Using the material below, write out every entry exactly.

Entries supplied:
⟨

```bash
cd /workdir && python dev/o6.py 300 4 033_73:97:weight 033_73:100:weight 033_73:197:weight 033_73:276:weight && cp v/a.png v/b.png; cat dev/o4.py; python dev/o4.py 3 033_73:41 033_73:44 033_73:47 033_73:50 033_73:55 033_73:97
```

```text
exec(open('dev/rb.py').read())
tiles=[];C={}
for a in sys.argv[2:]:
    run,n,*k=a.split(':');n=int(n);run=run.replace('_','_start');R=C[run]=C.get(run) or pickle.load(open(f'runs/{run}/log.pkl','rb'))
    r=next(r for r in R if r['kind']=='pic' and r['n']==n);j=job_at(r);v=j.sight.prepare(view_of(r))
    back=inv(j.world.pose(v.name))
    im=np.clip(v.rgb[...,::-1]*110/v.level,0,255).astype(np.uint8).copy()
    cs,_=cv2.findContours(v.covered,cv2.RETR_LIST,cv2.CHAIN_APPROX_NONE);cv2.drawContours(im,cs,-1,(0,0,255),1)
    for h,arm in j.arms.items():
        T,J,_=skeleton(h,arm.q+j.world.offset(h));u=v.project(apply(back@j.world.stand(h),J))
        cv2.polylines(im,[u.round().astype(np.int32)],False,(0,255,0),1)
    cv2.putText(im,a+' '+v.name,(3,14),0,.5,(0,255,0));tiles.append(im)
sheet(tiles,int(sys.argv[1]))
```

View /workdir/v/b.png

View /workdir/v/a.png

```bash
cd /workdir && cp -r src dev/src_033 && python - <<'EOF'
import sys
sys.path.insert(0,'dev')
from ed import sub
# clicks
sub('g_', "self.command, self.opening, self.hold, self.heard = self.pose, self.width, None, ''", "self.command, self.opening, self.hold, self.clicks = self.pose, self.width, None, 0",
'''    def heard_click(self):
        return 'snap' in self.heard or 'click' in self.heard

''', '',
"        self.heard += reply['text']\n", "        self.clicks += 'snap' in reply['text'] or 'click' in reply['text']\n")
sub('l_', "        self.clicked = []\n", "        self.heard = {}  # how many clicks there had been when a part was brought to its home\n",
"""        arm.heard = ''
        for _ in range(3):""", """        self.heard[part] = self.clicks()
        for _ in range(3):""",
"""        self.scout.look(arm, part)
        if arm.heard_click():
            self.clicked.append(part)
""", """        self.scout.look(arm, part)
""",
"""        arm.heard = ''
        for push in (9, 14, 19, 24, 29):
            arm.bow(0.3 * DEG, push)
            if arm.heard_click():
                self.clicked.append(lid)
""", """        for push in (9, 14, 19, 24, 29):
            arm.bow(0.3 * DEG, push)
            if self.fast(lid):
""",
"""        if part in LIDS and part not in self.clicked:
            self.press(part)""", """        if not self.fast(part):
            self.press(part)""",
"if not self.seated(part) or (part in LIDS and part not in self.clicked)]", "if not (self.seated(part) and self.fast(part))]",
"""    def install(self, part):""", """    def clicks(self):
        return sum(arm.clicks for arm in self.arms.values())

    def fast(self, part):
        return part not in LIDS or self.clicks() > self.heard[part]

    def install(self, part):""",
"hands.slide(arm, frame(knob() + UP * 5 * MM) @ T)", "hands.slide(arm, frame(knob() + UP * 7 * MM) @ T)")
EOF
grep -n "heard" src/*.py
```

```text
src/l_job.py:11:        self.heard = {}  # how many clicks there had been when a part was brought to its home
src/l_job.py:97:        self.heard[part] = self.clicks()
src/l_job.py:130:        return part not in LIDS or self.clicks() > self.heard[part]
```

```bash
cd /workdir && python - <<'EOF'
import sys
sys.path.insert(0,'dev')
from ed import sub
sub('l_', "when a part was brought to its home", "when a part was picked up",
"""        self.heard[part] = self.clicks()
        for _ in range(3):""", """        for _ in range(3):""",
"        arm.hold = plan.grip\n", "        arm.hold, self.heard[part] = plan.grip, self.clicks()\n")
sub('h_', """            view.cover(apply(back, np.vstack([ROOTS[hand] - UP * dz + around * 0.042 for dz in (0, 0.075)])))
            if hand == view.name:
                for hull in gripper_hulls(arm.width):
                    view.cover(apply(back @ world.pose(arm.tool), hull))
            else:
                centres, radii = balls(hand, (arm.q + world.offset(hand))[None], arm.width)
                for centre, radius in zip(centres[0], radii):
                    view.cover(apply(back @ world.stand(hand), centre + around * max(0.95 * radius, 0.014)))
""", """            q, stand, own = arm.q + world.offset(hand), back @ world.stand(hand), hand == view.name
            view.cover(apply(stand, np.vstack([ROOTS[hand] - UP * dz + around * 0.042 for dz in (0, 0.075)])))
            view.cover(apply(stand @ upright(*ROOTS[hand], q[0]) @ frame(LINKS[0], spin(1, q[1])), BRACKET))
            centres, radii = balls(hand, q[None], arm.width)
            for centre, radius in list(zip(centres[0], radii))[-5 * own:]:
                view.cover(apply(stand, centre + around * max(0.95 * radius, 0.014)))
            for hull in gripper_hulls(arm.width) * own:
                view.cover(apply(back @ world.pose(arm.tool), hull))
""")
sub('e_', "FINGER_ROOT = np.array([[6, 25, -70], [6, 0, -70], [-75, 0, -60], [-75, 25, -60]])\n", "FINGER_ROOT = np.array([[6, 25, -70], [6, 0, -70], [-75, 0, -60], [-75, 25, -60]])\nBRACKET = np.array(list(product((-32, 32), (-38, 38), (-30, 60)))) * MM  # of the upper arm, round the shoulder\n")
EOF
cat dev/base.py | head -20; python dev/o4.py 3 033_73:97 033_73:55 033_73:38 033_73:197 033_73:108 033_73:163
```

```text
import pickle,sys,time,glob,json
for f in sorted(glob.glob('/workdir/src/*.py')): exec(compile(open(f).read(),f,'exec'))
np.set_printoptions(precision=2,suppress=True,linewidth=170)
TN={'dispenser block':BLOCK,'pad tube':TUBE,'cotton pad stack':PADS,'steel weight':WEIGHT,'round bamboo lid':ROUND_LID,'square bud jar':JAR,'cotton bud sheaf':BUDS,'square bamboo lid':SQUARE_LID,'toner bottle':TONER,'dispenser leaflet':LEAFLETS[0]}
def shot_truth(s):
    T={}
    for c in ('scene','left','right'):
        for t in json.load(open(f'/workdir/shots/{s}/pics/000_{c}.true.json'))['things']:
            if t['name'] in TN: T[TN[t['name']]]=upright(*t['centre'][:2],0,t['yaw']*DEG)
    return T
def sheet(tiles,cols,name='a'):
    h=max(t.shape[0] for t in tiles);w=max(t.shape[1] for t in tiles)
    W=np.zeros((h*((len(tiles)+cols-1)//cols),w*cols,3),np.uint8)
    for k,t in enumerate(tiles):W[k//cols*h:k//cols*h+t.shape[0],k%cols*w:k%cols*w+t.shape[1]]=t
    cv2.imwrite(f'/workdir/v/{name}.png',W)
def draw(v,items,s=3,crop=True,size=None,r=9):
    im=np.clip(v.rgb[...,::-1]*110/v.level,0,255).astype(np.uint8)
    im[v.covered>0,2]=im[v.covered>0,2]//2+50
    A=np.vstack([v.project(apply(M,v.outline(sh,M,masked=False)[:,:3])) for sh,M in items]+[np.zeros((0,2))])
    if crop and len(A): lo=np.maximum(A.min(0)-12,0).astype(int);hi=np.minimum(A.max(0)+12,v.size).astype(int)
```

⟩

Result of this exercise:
```bash
cd /workdir && python dev/o6.py 300 4 033_73:97:weight 033_73:100:weight 033_73:197:weight 033_73:276:weight && cp v/a.png v/b.png; cat dev/o4.py; python dev/o4.py 3 033_73:41 033_73:44 033_73:47 033_73:50 033_73:55 033_73:97
```

```text
exec(open('dev/rb.py').read())
tiles=[];C={}
for a in sys.argv[2:]:
    run,n,*k=a.split(':');n=int(n);run=run.replace('_','_start');R=C[run]=C.get(run) or pickle.load(open(f'runs/{run}/log.pkl','rb'))
    r=next(r for r in R if r['kind']=='pic' and r['n']==n);j=job_at(r);v=j.sight.prepare(view_of(r))
    back=inv(j.world.pose(v.name))
    im=np.clip(v.rgb[...,::-1]*110/v.level,0,255).astype(np.uint8).copy()
    cs,_=cv2.findContours(v.covered,cv2.RETR_LIST,cv2.CHAIN_APPROX_NONE);cv2.drawContours(im,cs,-1,(0,0,255),1)
    for h,arm in j.arms.items():
        T,J,_=skeleton(h,arm.q+j.world.offset(h));u=v.project(apply(back@j.world.stand(h),J))
        cv2.polylines(im,[u.round().astype(np.int32)],False,(0,255,0),1)
    cv2.putText(im,a+' '+v.name,(3,14),0,.5,(0,255,0));tiles.append(im)
sheet(tiles,int(sys.argv[1]))
```

View /workdir/v/b.png

View /workdir/v/a.png

```bash
cd /workdir && cp -r src dev/src_033 && python - <<'EOF'
import sys
sys.path.insert(0,'dev')
from ed import sub
# clicks
sub('g_', "self.command, self.opening, self.hold, self.heard = self.pose, self.width, None, ''", "self.command, self.opening, self.hold, self.clicks = self.pose, self.width, None, 0",
'''    def heard_click(self):
        return 'snap' in self.heard or 'click' in self.heard

''', '',
"        self.heard += reply['text']\n", "        self.clicks += 'snap' in reply['text'] or 'click' in reply['text']\n")
sub('l_', "        self.clicked = []\n", "        self.heard = {}  # how many clicks there had been when a part was brought to its home\n",
"""        arm.heard = ''
        for _ in range(3):""", """        self.heard[part] = self.clicks()
        for _ in range(3):""",
"""        self.scout.look(arm, part)
        if arm.heard_click():
            self.clicked.append(part)
""", """        self.scout.look(arm, part)
""",
"""        arm.heard = ''
        for push in (9, 14, 19, 24, 29):
            arm.bow(0.3 * DEG, push)
            if arm.heard_click():
                self.clicked.append(lid)
""", """        for push in (9, 14, 19, 24, 29):
            arm.bow(0.3 * DEG, push)
            if self.fast(lid):
""",
"""        if part in LIDS and part not in self.clicked:
            self.press(part)""", """        if not self.fast(part):
            self.press(part)""",
"if not self.seated(part) or (part in LIDS and part not in self.clicked)]", "if not (self.seated(part) and self.fast(part))]",
"""    def install(self, part):""", """    def clicks(self):
        return sum(arm.clicks for arm in self.arms.values())

    def fast(self, part):
        return part not in LIDS or self.clicks() > self.heard[part]

    def install(self, part):""",
"hands.slide(arm, frame(knob() + UP * 5 * MM) @ T)", "hands.slide(arm, frame(knob() + UP * 7 * MM) @ T)")
EOF
grep -n "heard" src/*.py
```

```text
src/l_job.py:11:        self.heard = {}  # how many clicks there had been when a part was brought to its home
src/l_job.py:97:        self.heard[part] = self.clicks()
src/l_job.py:130:        return part not in LIDS or self.clicks() > self.heard[part]
```

```bash
cd /workdir && python - <<'EOF'
import sys
sys.path.insert(0,'dev')
from ed import sub
sub('l_', "when a part was brought to its home", "when a part was picked up",
"""        self.heard[part] = self.clicks()
        for _ in range(3):""", """        for _ in range(3):""",
"        arm.hold = plan.grip\n", "        arm.hold, self.heard[part] = plan.grip, self.clicks()\n")
sub('h_', """            view.cover(apply(back, np.vstack([ROOTS[hand] - UP * dz + around * 0.042 for dz in (0, 0.075)])))
            if hand == view.name:
                for hull in gripper_hulls(arm.width):
                    view.cover(apply(back @ world.pose(arm.tool), hull))
            else:
                centres, radii = balls(hand, (arm.q + world.offset(hand))[None], arm.width)
                for centre, radius in zip(centres[0], radii):
                    view.cover(apply(back @ world.stand(hand), centre + around * max(0.95 * radius, 0.014)))
""", """            q, stand, own = arm.q + world.offset(hand), back @ world.stand(hand), hand == view.name
            view.cover(apply(stand, np.vstack([ROOTS[hand] - UP * dz + around * 0.042 for dz in (0, 0.075)])))
            view.cover(apply(stand @ upright(*ROOTS[hand], q[0]) @ frame(LINKS[0], spin(1, q[1])), BRACKET))
            centres, radii = balls(hand, q[None], arm.width)
            for centre, radius in list(zip(centres[0], radii))[-5 * own:]:
                view.cover(apply(stand, centre + around * max(0.95 * radius, 0.014)))
            for hull in gripper_hulls(arm.width) * own:
                view.cover(apply(back @ world.pose(arm.tool), hull))
""")
sub('e_', "FINGER_ROOT = np.array([[6, 25, -70], [6, 0, -70], [-75, 0, -60], [-75, 25, -60]])\n", "FINGER_ROOT = np.array([[6, 25, -70], [6, 0, -70], [-75, 0, -60], [-75, 25, -60]])\nBRACKET = np.array(list(product((-32, 32), (-38, 38), (-30, 60)))) * MM  # of the upper arm, round the shoulder\n")
EOF
cat dev/base.py | head -20; python dev/o4.py 3 033_73:97 033_73:55 033_73:38 033_73:197 033_73:108 033_73:163
```

```text
import pickle,sys,time,glob,json
for f in sorted(glob.glob('/workdir/src/*.py')): exec(compile(open(f).read(),f,'exec'))
np.set_printoptions(precision=2,suppress=True,linewidth=170)
TN={'dispenser block':BLOCK,'pad tube':TUBE,'cotton pad stack':PADS,'steel weight':WEIGHT,'round bamboo lid':ROUND_LID,'square bud jar':JAR,'cotton bud sheaf':BUDS,'square bamboo lid':SQUARE_LID,'toner bottle':TONER,'dispenser leaflet':LEAFLETS[0]}
def shot_truth(s):
    T={}
    for c in ('scene','left','right'):
        for t in json.load(open(f'/workdir/shots/{s}/pics/000_{c}.true.json'))['things']:
            if t['name'] in TN: T[TN[t['name']]]=upright(*t['centre'][:2],0,t['yaw']*DEG)
    return T
def sheet(tiles,cols,name='a'):
    h=max(t.shape[0] for t in tiles);w=max(t.shape[1] for t in tiles)
    W=np.zeros((h*((len(tiles)+cols-1)//cols),w*cols,3),np.uint8)
    for k,t in enumerate(tiles):W[k//cols*h:k//cols*h+t.shape[0],k%cols*w:k%cols*w+t.shape[1]]=t
    cv2.imwrite(f'/workdir/v/{name}.png',W)
def draw(v,items,s=3,crop=True,size=None,r=9):
    im=np.clip(v.rgb[...,::-1]*110/v.level,0,255).astype(np.uint8)
    im[v.covered>0,2]=im[v.covered>0,2]//2+50
    A=np.vstack([v.project(apply(M,v.outline(sh,M,masked=False)[:,:3])) for sh,M in items]+[np.zeros((0,2))])
    if crop and len(A): lo=np.maximum(A.min(0)-12,0).astype(int);hi=np.minimum(A.max(0)+12,v.size).astype(int)
```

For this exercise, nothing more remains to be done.